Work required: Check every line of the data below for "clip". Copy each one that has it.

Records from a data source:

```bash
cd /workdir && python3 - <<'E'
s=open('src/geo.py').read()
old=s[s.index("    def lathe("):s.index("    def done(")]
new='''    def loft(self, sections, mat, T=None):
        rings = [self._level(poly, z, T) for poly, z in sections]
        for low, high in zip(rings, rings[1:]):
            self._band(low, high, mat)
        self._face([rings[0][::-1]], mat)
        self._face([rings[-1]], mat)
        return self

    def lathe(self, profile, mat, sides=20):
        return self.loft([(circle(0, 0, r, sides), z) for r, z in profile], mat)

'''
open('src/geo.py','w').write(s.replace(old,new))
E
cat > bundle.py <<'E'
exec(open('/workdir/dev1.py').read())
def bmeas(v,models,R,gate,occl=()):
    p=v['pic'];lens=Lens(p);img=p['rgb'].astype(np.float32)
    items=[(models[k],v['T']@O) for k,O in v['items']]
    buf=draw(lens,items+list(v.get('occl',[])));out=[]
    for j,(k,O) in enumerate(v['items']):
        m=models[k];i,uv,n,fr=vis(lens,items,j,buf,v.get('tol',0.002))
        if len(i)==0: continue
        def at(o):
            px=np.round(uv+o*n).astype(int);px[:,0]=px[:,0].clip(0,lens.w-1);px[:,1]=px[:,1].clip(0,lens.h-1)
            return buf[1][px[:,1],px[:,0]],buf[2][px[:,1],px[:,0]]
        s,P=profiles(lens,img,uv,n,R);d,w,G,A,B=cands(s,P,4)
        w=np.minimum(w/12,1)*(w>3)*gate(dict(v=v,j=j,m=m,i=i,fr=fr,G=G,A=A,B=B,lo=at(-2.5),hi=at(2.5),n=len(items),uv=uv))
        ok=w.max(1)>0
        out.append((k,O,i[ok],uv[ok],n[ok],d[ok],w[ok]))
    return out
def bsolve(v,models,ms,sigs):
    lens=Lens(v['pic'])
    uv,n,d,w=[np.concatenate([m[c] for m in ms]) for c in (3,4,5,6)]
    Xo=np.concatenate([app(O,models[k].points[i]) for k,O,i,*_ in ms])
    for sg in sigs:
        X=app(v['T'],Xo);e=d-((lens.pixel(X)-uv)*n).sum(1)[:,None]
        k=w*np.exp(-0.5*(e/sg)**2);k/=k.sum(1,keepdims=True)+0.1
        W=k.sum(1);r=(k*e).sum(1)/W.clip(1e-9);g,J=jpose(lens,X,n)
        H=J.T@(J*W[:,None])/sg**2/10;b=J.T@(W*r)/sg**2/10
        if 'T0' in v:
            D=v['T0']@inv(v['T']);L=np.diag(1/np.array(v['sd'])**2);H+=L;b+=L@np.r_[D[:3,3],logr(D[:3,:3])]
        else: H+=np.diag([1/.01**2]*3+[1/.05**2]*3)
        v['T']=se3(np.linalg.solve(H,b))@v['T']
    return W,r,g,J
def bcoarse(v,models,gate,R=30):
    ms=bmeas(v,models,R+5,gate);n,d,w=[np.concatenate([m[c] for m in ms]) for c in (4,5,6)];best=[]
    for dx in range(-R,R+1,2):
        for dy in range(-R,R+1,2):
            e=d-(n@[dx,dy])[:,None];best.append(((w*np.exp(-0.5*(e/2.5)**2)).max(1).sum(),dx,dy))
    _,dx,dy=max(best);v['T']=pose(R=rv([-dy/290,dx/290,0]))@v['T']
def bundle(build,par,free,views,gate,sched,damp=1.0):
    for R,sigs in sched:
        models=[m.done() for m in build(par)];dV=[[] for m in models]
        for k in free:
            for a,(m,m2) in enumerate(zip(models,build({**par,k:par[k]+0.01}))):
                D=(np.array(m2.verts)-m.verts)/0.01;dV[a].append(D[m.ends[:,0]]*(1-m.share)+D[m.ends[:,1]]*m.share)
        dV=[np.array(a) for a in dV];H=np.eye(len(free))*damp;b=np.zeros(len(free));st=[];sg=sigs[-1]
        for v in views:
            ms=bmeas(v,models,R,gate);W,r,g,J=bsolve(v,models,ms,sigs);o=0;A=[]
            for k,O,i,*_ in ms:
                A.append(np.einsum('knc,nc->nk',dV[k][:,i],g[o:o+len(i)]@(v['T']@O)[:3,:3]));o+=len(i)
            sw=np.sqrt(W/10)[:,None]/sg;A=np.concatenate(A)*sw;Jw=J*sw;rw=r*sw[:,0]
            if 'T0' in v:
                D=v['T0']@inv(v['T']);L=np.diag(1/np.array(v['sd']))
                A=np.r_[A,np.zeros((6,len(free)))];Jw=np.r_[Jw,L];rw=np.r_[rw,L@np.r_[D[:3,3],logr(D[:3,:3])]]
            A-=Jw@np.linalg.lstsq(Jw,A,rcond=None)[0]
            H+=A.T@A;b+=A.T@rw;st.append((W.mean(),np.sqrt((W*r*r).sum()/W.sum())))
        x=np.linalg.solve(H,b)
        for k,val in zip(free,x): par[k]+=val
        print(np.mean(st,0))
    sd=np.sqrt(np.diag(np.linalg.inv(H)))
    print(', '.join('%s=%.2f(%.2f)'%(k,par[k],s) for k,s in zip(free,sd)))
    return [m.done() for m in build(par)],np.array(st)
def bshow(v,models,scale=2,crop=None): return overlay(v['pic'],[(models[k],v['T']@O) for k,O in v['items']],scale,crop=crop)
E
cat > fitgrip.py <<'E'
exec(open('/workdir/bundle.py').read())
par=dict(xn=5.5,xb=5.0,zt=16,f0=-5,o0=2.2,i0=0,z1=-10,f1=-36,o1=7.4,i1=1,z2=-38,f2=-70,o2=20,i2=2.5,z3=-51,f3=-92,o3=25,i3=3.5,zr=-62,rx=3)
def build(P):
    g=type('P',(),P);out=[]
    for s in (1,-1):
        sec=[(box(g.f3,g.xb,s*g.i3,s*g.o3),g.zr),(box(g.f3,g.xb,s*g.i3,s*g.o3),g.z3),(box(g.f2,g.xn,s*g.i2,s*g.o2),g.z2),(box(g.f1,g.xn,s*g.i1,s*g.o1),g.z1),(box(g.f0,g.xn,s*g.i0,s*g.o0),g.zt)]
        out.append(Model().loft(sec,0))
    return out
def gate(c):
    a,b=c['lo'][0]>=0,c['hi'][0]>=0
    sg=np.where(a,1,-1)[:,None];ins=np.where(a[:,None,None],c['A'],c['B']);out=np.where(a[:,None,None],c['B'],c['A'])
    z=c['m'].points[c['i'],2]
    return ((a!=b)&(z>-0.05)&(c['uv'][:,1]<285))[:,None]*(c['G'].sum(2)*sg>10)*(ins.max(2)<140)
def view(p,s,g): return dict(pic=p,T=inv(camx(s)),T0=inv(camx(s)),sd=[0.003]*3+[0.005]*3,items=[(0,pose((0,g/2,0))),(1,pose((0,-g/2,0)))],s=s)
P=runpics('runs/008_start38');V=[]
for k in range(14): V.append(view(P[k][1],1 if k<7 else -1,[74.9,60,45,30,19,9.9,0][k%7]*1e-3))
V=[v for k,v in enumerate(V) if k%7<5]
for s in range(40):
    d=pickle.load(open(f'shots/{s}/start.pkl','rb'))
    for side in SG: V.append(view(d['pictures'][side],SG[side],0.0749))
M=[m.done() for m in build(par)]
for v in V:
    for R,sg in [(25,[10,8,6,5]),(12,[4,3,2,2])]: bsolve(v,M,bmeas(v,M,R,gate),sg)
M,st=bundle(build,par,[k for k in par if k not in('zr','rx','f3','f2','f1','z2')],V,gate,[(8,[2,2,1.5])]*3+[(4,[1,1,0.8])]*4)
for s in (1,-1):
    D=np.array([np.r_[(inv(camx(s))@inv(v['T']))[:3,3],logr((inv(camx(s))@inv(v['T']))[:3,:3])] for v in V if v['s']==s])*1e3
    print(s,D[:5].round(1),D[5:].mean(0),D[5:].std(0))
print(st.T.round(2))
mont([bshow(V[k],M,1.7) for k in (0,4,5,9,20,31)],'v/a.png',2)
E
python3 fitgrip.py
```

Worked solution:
            px=np.round(uv+o*n).astype(int);px[:,0]=px[:,0].clip(0,lens.w-1);px[:,1]=px[:,1].clip(0,lens.h-1)
        W=k.sum(1);r=(k*e).sum(1)/W.clip(1e-9);g,J=jpose(lens,X,n)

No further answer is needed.